My doubt about the docs prove to be incorrect, they are exactly what I needed. Some companies use their documentation just to focus on in-depth examples and reference documentation. Stripe on the other hand uses it to for exploration as well.
This page does a few things very well:
I scroll down a bit to try their playground example.
This playground is a great example of learning by trying. By following the step-by-step guide a developer can get familiar with the number of API calls needed, the various parts that make up a complete payment (create token, create customer, make a charge, etc), and it even shows them features they might not have realized existed (subscriptions).
What’s important to realize is that this example is not about teaching a developer what code to write but rather it’s about teaching them what it takes to process a payment through code examples.
Here’s the first part of this playground in action.
I follow all the steps and learn the basics of processing payments. When I reach the last step I am presented with some options as to where to go next.
I think I’ve seen enough though, let’s sign up and start processing my first payment.
Annoyingly Stripe does not have a big Sign Up button on this page, which is rather odd. Instead I just follow the Sign In link on the top right and wish for the best.
As I expected there’s a link at the bottom to bring me to the sign up form.
I only noticed later on that there’s a link to save your account later and continue with a sort of guest-account.
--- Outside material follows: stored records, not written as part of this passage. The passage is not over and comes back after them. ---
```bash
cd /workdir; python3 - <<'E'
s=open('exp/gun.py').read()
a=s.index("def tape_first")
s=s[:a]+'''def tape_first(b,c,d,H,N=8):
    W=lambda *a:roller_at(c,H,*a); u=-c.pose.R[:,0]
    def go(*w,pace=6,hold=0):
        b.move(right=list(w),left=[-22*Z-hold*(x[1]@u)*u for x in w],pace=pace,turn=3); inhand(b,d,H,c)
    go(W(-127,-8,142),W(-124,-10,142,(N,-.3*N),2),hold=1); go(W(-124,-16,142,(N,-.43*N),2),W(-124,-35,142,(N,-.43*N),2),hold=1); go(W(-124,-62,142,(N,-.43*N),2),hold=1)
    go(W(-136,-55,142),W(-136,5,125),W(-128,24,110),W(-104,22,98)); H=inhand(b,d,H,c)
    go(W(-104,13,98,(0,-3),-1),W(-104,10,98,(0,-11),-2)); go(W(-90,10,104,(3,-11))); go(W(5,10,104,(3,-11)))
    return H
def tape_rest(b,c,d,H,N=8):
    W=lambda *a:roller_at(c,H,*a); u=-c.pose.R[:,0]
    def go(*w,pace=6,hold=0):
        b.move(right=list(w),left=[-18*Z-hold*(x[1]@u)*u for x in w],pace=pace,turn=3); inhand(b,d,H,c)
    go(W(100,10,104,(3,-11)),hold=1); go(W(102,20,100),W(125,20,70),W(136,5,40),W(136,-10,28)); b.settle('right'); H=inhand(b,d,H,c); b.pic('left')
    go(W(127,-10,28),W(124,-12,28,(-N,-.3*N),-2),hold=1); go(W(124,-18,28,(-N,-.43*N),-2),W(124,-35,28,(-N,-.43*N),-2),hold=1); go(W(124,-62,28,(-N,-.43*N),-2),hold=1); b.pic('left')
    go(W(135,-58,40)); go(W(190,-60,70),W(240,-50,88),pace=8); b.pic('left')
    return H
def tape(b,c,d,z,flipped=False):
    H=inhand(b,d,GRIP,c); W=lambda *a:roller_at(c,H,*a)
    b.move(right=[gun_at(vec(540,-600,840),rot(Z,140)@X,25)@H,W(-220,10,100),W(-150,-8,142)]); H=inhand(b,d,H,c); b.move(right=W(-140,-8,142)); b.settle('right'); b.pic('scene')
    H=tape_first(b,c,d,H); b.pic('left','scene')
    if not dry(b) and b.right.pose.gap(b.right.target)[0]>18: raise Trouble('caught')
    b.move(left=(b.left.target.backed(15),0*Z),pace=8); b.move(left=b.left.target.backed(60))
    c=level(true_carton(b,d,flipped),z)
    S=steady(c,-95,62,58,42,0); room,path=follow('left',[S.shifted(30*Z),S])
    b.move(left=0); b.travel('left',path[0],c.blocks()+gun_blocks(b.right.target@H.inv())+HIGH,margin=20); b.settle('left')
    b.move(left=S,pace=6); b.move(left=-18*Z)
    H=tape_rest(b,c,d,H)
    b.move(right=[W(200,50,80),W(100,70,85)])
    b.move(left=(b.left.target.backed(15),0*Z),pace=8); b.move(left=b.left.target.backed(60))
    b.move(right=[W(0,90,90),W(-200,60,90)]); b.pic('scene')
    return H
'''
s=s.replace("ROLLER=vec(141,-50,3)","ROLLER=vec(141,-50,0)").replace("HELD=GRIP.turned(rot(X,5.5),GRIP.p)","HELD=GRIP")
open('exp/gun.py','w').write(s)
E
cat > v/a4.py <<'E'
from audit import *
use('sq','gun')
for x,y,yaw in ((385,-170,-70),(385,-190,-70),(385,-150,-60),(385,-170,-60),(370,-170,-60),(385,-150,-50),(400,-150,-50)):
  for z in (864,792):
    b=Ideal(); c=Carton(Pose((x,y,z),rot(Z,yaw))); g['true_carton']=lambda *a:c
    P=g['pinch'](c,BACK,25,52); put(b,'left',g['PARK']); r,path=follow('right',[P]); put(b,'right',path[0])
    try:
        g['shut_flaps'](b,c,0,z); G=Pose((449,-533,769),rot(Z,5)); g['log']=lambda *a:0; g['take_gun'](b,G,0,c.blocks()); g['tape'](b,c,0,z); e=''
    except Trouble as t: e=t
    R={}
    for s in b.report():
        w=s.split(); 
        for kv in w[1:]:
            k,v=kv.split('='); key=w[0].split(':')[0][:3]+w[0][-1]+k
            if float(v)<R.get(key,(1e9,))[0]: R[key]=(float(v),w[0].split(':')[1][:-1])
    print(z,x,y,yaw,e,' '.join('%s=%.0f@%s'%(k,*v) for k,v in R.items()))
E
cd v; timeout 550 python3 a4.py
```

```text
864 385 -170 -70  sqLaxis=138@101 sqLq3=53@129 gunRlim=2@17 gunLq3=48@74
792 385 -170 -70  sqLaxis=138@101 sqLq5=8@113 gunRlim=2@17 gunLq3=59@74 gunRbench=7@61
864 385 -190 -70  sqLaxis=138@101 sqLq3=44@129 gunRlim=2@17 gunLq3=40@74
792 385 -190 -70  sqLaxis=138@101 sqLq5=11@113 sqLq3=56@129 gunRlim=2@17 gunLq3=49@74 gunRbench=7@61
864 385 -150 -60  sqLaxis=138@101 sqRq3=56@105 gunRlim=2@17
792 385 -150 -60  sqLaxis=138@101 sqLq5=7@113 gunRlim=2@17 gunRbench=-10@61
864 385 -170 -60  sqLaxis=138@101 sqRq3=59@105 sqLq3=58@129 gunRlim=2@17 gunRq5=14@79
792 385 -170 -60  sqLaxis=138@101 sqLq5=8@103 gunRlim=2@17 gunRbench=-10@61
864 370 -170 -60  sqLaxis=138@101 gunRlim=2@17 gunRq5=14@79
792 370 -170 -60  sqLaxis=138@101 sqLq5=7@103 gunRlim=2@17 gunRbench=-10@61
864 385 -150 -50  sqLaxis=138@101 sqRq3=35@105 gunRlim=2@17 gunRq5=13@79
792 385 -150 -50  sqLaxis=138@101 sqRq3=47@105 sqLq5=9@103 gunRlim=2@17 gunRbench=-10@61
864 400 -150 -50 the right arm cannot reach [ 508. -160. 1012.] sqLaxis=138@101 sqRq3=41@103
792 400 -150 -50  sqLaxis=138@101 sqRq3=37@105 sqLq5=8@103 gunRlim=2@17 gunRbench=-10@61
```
This is a great way to lower the barrier to entry for people not quite yet committed to signing up.
I fill in my details.
My password for this account is apparently a bit insecure but I continue anyway.
After signing up I am welcomed to Stripe with a popup that links to 4 separate articles covering the various steps of processing a payment.
I’m slightly disappointed that I am sent away from this page to the docs - rather than being provided with some basic steps I need to take next. Pusher handles this on the dashboard, in context of where I am in my learning process. I assume this has to do with Stripe being a more complex product with more integration options..
It’s doubtful though how useful Billing your users periodically is to someone who hasn’t mastered Collecting your customer’s cards yet. This content could be provided more in-context, in a just-in-time way when the user really needs to know the next step in their personal learning process. In essence these links are the 4 items that one needs to learn in order to process payments and subscriptions.
I click on the first link named Collecting your customer’s cards.
This page feels a bit underwhelming. It states in tiny letters that this is the first step to taking payments but it’s not providing any clear next places to go. I needed to read the text precisely to discover that the Checkout link would probably be the easiest method available to me.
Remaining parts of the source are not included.